Special Collections Department, University of Virginia Library
Albert and Shirley Small Special Collections Library© 2001 By the Rector and Visitors of the University of Virginia. All rights reserved.
Funding: Web version of the finding aid funded in part by a grant from the National Endowment for the Humanities.
Processed by: Special Collections Department
There are no restrictions.
See the University of Virginia Library’s use policy.
Timothy Pickering Letter, 1797, Accession #11163, Special Collections Dept., University of Virginia Library, Charlottesville, Va.
This letter was purchased by the University of Virginia Library from Jerry Showalter, Ivy, Virginia, on December 19, 1994.
This collection consists of a two-page autograph letter, June 6, 1797, from Timothy Pickering (1745-1829), U.S. Secretary of State, Philadelphia, to James Wood (1741-1813), Governor of Virginia, concerning the British blocade of the French frigates Medusa and Insurgent in the harbor at Norfolk, Virginia.
Pickering refers to a copy of a letter dated May 22, 1797, from the French Vice-Consul at Norfolk to Governor Wood, which was forwarded by the Consul General of the French Republic to himself, requesting that Wood determine which of the belligerent parties would remain within the jurisdictional line of the United States until twenty-four hours after the ships of the other party had sailed.

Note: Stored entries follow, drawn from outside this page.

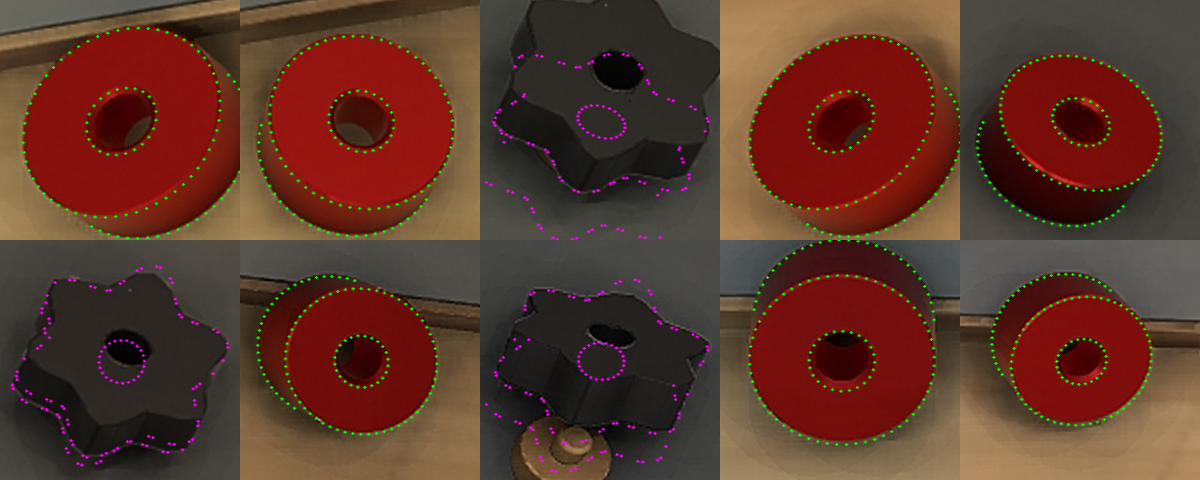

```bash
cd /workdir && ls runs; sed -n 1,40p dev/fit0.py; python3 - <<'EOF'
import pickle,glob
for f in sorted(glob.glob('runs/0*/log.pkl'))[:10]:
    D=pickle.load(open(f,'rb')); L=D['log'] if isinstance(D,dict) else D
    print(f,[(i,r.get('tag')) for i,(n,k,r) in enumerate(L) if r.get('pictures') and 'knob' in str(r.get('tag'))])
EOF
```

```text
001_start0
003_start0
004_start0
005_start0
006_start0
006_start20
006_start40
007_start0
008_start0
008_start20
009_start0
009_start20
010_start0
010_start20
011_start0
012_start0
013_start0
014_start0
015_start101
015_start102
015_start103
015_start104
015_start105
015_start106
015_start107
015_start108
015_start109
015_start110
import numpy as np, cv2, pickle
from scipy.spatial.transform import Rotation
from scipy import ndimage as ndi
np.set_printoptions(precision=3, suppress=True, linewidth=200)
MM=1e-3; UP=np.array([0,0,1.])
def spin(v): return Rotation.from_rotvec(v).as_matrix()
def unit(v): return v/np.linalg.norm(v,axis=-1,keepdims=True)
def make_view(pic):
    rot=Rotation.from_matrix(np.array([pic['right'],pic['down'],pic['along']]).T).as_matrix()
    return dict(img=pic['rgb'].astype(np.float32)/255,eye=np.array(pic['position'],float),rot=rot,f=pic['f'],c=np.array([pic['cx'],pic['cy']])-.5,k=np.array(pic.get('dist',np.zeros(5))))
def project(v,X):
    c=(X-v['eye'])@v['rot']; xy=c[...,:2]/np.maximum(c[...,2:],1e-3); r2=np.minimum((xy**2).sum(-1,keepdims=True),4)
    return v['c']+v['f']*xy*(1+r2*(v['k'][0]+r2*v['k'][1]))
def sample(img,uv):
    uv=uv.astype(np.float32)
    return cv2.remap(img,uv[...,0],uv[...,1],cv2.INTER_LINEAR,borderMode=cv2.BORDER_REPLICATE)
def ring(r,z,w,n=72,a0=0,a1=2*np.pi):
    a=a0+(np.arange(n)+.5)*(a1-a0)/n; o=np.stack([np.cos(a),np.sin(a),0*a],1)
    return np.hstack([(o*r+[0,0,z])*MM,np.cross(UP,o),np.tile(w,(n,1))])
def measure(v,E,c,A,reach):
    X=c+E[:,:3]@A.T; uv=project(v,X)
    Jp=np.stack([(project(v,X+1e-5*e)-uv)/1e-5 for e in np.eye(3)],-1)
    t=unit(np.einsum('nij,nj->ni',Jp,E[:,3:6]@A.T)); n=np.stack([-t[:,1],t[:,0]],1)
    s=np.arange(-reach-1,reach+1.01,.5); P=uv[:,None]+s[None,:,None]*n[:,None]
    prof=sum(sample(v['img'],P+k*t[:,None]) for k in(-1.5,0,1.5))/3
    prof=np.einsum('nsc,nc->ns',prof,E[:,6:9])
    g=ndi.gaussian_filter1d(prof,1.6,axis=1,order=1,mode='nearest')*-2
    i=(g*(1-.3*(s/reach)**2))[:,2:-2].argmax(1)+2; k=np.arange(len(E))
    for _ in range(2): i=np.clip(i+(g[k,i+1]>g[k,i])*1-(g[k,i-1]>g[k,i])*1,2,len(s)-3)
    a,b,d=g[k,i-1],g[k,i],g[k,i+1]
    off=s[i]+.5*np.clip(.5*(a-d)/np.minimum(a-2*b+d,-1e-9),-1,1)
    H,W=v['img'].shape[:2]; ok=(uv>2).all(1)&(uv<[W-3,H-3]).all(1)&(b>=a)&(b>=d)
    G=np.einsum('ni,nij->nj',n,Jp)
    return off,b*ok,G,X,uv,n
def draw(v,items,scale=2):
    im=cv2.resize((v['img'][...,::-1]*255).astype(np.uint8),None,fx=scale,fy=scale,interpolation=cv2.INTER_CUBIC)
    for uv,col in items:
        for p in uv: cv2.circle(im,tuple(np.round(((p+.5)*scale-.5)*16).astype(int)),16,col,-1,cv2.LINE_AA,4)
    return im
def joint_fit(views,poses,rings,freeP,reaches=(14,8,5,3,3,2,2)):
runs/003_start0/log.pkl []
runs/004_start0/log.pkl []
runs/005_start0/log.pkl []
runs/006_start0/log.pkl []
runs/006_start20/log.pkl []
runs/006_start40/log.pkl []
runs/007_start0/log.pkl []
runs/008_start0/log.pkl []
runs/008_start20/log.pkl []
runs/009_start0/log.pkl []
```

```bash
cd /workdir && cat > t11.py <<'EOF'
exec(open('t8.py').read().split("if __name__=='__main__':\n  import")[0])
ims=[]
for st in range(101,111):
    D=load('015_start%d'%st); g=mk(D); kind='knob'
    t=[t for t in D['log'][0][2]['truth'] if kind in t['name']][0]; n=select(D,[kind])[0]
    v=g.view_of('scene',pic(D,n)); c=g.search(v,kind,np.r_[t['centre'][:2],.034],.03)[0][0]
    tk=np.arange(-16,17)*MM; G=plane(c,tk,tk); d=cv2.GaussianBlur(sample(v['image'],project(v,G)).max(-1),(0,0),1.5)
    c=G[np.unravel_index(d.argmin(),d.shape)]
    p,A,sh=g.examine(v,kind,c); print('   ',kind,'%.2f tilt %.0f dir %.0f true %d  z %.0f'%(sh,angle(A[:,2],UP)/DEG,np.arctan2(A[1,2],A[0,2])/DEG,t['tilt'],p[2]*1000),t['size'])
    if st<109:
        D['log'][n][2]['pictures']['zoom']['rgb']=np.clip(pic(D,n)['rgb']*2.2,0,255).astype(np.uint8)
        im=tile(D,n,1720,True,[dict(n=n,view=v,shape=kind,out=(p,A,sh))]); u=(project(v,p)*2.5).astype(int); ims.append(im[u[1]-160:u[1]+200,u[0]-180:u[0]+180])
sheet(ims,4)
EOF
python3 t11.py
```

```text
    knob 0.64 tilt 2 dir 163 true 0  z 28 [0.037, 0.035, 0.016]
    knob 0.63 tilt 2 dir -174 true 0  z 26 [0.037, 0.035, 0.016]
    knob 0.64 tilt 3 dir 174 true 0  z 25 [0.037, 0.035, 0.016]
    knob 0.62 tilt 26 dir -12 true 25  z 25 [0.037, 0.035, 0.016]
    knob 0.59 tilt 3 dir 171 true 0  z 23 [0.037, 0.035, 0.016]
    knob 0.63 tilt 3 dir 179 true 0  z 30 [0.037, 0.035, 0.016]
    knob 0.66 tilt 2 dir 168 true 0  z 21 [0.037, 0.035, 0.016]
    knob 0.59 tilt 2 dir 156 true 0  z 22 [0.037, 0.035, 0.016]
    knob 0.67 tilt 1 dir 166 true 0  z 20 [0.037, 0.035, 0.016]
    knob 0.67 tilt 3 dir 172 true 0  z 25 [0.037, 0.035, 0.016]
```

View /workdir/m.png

Pickering expresses the desire of President John Adams that the response of Wood to this letter be based on the circular letter from the State Department dated April 16, 1795, and the act of the President dated June 18, 1794. The President wants Governor Wood to notify the British commander of these rules so that they can "preserve the just rights of sovereignty of these states, as well as to afford to the French no real ground of complaint that we have not maintained an impartial neutrality."